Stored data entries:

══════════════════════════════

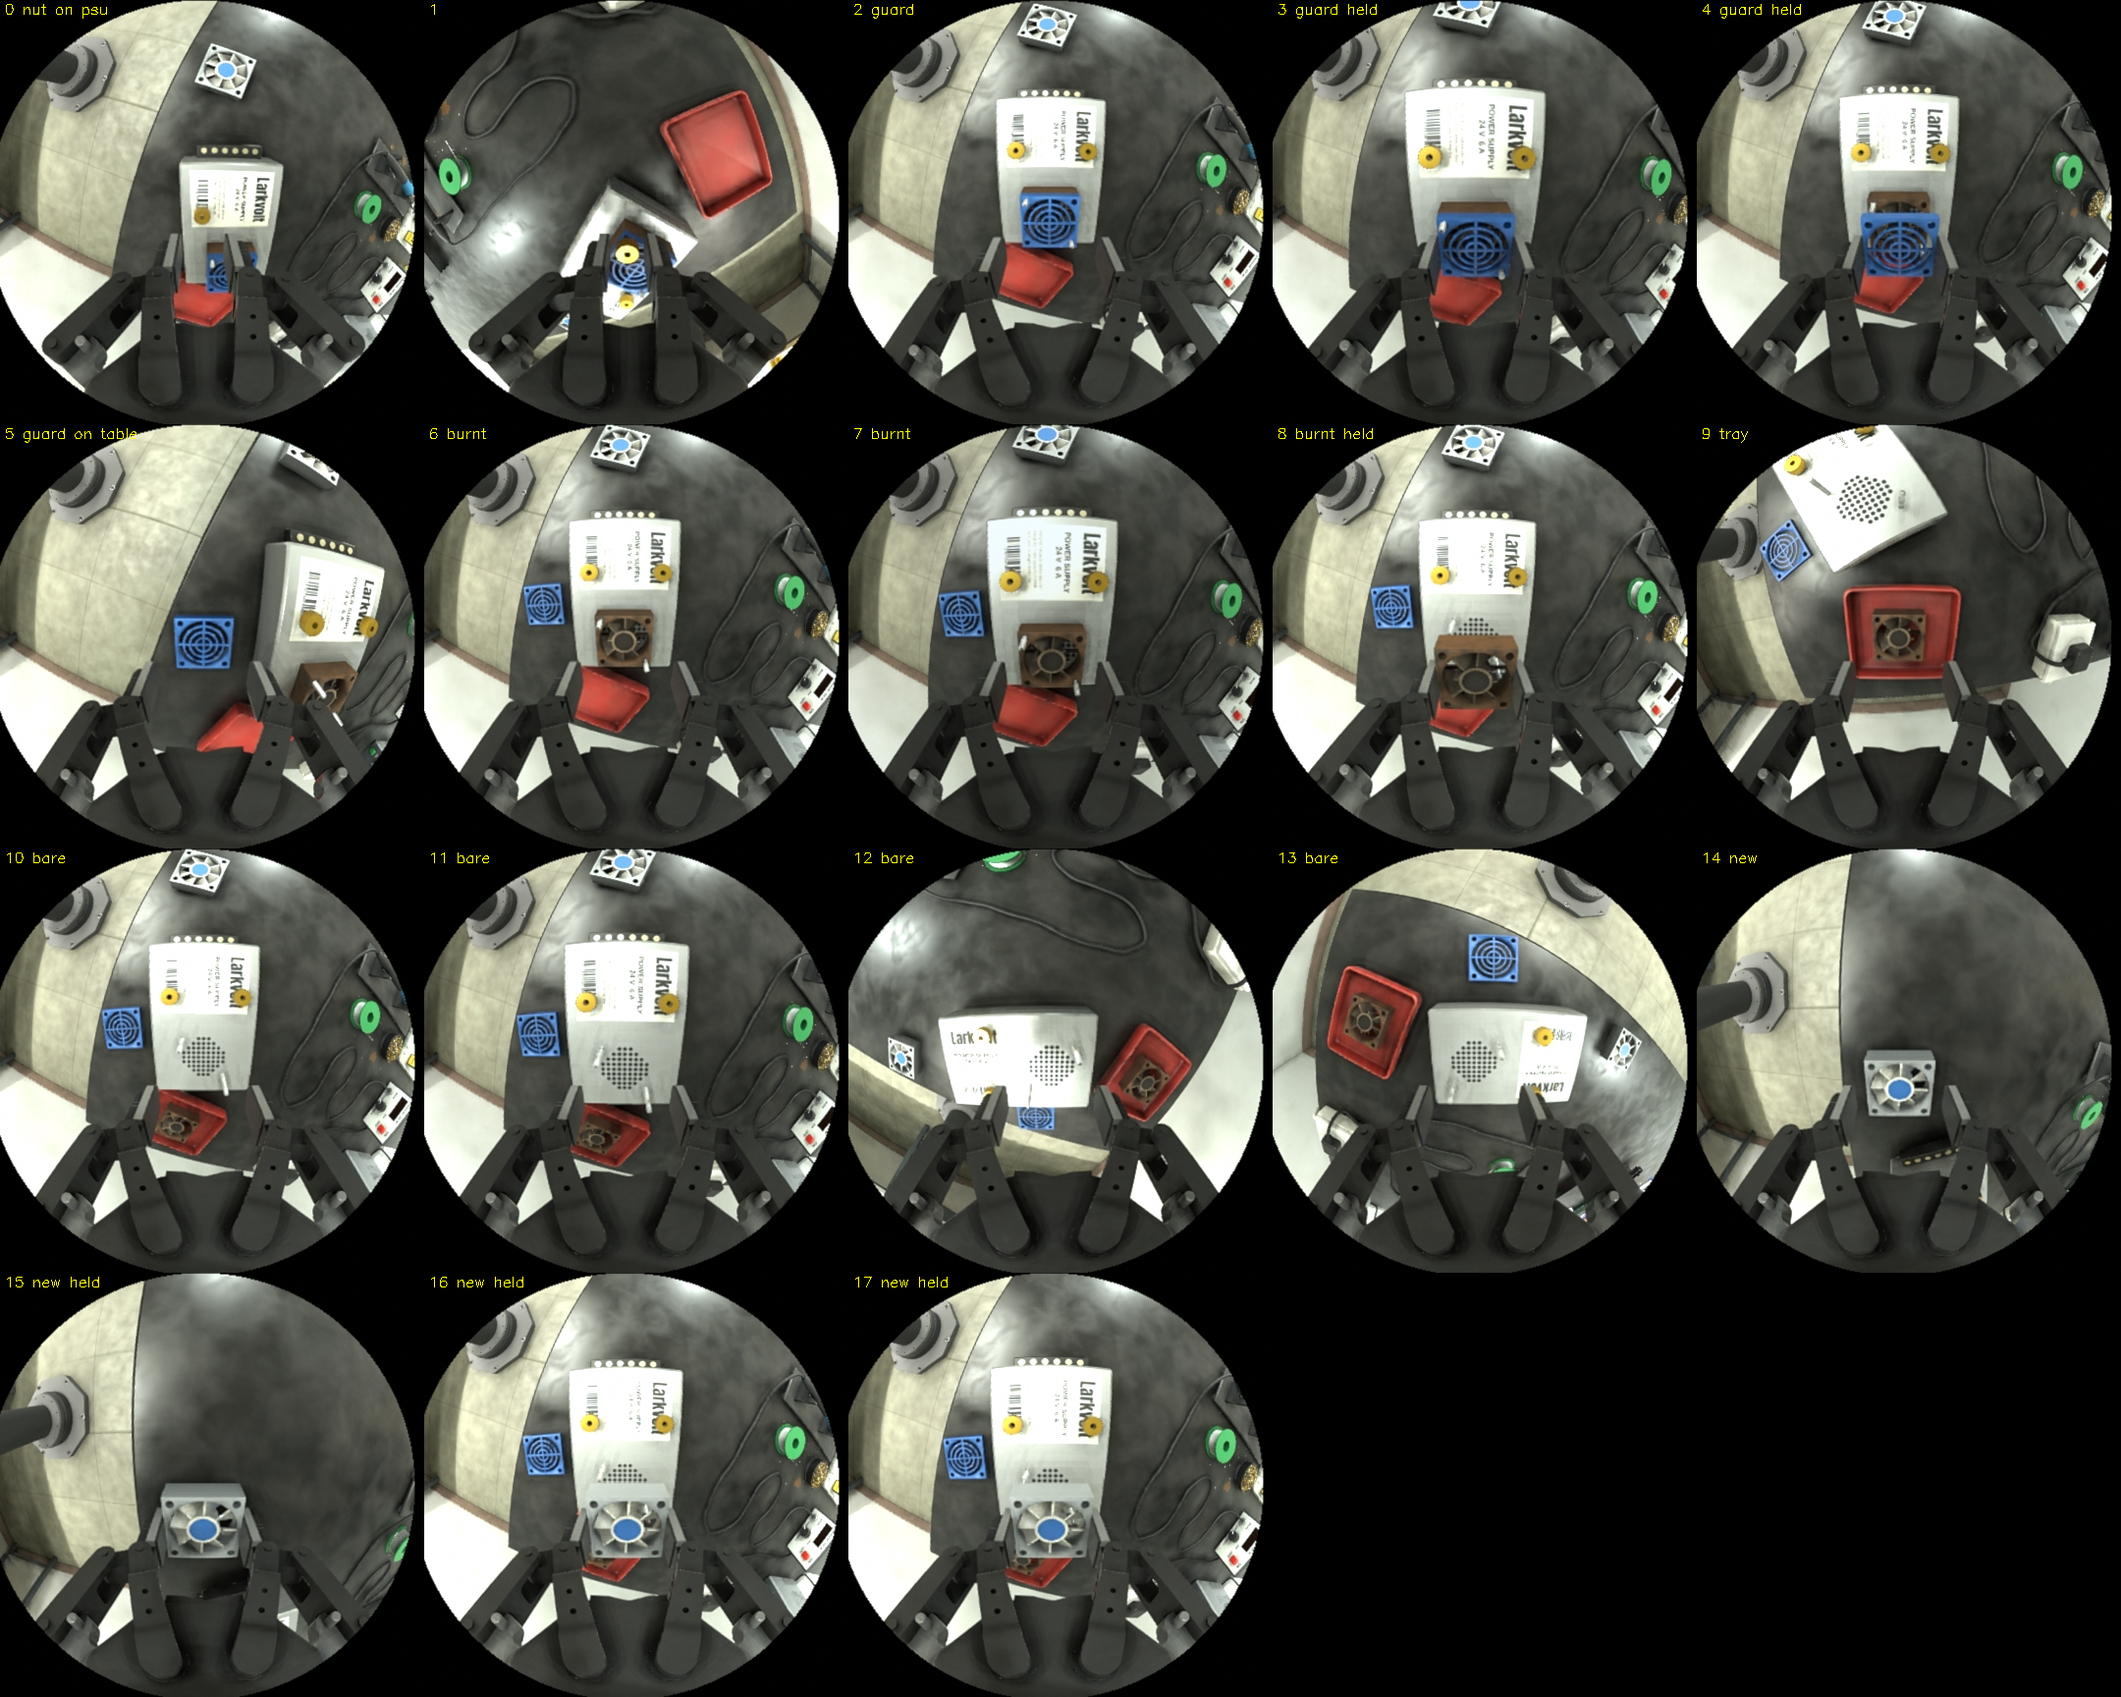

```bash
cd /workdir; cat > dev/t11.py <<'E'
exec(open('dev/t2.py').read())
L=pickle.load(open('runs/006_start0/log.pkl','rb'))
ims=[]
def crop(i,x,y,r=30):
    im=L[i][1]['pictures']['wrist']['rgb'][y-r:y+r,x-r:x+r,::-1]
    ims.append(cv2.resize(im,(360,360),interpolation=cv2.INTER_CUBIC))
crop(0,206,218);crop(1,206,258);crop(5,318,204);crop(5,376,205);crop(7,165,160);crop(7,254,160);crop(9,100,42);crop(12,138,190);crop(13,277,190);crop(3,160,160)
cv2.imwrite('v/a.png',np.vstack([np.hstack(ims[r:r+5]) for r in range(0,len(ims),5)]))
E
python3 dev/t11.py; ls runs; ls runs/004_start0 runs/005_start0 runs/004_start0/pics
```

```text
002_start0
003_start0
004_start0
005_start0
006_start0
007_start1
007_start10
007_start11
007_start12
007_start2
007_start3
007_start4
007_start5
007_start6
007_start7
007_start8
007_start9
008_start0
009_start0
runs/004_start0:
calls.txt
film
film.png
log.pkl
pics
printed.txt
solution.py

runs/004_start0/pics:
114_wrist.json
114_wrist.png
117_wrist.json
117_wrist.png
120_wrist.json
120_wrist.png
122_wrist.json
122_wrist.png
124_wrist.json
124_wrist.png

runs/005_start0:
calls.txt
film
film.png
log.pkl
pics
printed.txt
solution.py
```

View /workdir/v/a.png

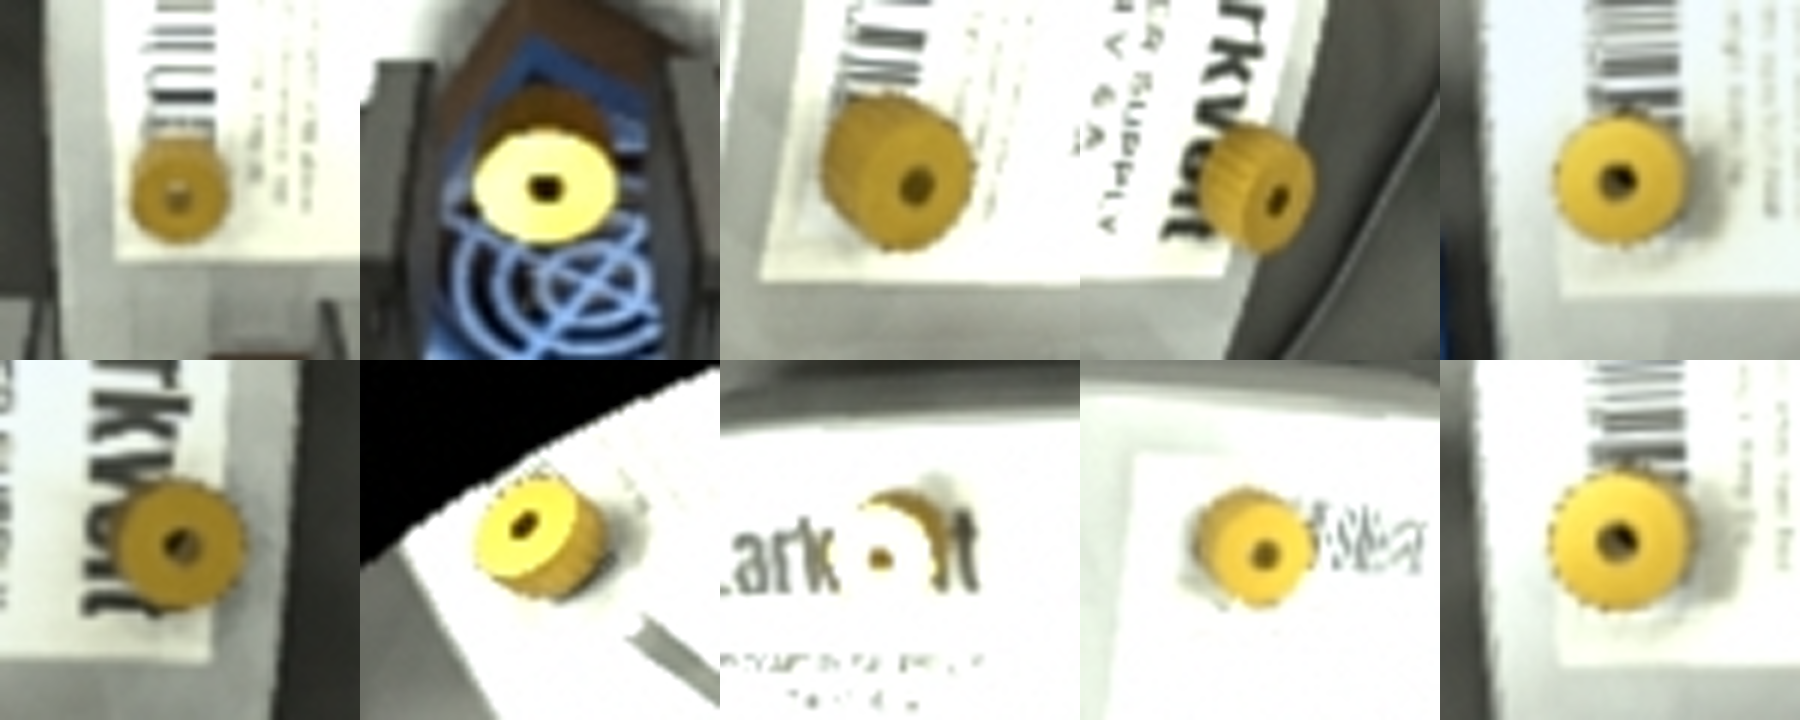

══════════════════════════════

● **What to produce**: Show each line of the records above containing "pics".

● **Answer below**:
python3 dev/t11.py; ls runs; ls runs/004_start0 runs/005_start0 runs/004_start0/pics
pics
runs/004_start0/pics:
pics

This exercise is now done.